Murphy had loaded my travelling wardrobe on to the wrong aircraft
in North Africa and sent it back to England and all I had was
what I was wearing. This happened to be normal RAF uniform, as
it was winter when we left, and it was entirely unsuitable for
the tropics. I was able to buy some shirts and shorts in Singapore
but the customs officers at Darwin were very suspicious when
I said I had nothing to declare not even any clothes. In
the very strict NCO's mess at Woomera in South Australia, I was
made to sit hidden behind some foliage in an outer room as I
didn't conform to mess standards according to the feisty old
Warrant Officer in charge. He was formerly an NCO in a Guards
Regiment of the British Army so that must have accounted for
his hidebound attitude.
We flew from Woomera to the site of the first atomic bomb test
in Australia and we had to refer to this as 'X' in our logs.
I believe it was in fact called 'Emu' and was used before Maralinga.
Our job was to take samples of various things that had been exposed
to radiation back to England together with a team of 'boffins'
who had been associated with the test. Every morning before take-off
the boffins would go around the cargo with a Geiger counter to
see how 'hot' it was in other words if the radioactivity
was within safe limits. Thank goodness Murphy didn't tinker with
that lot!
He did have one little go at me though while in Australia. I
had gone to the aeroplane on my own to do some checks one afternoon
while at Woomera on the way back to England and, when I had finished,
pulled the ladder up that was used to get into the aircraft when
there were no steps around. I did this for security, and I then
dropped to the ground by hanging on to the lip of the doorway
and then letting go. Unfortunately I was wearing a signet ring
and this caught on the lip and left me suspended by one finger.

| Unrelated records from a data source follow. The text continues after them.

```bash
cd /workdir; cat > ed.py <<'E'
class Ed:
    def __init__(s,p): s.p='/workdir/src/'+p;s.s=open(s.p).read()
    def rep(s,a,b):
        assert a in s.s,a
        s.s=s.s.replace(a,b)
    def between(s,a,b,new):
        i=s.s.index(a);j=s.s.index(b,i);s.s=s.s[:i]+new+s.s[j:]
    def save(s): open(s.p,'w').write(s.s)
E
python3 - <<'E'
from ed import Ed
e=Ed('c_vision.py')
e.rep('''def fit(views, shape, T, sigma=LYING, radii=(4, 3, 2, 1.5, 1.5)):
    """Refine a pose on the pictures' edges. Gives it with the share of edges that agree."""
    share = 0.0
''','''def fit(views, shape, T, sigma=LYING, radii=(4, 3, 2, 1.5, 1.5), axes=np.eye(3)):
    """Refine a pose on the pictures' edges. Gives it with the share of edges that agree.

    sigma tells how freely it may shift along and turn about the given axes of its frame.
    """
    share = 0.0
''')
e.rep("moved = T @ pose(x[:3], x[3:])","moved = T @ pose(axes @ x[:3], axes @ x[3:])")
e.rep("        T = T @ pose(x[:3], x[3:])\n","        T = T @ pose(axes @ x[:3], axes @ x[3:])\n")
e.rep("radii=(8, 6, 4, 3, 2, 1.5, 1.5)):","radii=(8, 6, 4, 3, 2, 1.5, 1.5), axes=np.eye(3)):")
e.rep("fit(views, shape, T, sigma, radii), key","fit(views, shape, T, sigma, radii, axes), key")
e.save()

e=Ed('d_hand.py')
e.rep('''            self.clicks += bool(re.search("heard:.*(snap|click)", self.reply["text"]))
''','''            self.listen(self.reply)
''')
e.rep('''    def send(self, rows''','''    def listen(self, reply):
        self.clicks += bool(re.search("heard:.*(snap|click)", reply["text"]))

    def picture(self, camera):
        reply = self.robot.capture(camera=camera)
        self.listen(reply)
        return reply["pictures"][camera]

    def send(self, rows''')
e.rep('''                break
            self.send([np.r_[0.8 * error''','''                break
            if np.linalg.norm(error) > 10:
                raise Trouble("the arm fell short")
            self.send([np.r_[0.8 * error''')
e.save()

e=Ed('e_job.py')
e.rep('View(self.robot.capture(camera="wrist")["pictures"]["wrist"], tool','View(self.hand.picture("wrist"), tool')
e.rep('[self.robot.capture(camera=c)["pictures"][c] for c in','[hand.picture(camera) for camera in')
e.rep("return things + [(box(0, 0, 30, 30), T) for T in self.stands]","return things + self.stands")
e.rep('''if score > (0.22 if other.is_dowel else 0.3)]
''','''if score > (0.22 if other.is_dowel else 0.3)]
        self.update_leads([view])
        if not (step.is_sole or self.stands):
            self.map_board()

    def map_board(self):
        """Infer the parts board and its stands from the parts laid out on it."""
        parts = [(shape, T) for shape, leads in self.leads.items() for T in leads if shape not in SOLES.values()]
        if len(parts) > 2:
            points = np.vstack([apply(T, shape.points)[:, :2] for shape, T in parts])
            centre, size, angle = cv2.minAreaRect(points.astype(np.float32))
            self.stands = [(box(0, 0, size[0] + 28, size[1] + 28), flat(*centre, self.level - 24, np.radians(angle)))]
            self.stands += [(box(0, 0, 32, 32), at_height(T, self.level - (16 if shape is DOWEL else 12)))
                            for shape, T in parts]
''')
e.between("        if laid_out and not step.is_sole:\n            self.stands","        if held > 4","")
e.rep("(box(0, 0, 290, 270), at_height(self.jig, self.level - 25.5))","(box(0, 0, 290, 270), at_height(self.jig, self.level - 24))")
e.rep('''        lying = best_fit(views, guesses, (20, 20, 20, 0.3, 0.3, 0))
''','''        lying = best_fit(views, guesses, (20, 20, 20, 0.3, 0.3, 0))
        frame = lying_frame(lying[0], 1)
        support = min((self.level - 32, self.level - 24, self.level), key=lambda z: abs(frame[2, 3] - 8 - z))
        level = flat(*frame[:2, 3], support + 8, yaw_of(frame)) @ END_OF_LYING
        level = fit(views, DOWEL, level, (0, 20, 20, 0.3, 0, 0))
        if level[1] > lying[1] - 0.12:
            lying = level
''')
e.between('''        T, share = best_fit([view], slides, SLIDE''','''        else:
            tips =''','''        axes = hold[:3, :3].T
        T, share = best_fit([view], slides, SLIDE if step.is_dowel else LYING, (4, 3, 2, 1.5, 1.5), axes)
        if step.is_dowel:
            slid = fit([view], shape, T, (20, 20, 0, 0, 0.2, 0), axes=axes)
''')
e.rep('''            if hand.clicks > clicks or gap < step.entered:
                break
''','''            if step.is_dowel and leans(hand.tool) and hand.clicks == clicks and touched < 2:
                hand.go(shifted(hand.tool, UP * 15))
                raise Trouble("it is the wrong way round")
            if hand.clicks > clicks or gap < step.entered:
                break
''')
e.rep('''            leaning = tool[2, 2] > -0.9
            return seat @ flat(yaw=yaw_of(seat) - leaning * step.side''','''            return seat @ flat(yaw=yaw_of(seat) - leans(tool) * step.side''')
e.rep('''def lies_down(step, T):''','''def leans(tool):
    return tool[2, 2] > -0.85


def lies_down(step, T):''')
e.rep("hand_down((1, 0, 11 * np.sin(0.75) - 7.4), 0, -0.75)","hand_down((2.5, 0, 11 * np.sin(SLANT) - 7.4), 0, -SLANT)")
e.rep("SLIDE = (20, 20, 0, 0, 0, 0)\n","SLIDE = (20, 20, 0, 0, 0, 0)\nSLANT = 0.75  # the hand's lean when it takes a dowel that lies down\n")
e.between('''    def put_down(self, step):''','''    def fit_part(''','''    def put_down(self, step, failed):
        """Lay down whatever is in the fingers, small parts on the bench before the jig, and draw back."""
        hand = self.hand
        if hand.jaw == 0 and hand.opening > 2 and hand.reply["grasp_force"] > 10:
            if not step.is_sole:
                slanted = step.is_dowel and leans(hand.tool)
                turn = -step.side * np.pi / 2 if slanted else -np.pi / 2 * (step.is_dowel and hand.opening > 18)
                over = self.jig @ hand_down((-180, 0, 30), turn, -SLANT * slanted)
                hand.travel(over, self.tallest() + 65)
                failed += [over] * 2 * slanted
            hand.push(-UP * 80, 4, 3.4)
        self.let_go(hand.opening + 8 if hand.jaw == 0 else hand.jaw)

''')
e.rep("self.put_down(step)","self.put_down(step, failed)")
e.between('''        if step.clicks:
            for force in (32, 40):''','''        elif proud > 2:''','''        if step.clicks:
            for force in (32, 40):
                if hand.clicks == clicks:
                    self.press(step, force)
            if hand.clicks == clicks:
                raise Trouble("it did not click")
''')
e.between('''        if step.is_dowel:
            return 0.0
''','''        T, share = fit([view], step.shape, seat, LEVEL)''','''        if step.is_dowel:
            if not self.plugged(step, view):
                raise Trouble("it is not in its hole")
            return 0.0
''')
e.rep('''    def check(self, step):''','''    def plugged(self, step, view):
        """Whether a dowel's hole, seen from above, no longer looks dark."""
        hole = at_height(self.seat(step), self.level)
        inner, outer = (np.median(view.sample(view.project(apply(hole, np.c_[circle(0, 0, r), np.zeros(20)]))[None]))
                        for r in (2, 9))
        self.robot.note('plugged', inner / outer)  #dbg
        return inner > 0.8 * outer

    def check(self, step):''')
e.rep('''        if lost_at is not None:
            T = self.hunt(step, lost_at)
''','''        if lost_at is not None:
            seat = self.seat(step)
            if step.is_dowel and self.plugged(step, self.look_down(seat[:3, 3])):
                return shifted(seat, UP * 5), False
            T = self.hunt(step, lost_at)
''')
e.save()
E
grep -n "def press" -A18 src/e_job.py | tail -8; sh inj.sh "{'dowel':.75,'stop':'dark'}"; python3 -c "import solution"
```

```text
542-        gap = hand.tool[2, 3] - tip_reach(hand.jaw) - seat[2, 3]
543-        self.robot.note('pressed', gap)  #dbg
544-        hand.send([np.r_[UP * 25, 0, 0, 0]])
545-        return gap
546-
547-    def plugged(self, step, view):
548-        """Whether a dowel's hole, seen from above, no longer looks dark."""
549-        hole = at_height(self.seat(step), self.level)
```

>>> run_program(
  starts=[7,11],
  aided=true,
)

Quite painful! I was never able to make that ring perfectly round
again after that.
During my time with Transport Command I had flown close to two
thousand hours but eventually I decided to apply for an instructing
position back at Dishforth. While this gave me more time at home
with Vi and Chris, it meant flying constantly with trainee crews
and the stress eventually got to my stomach and I developed a
sort of pre-ulcer condition that saw me out in 'civvy-street'
without much in the way of qualifications for a 'proper' job.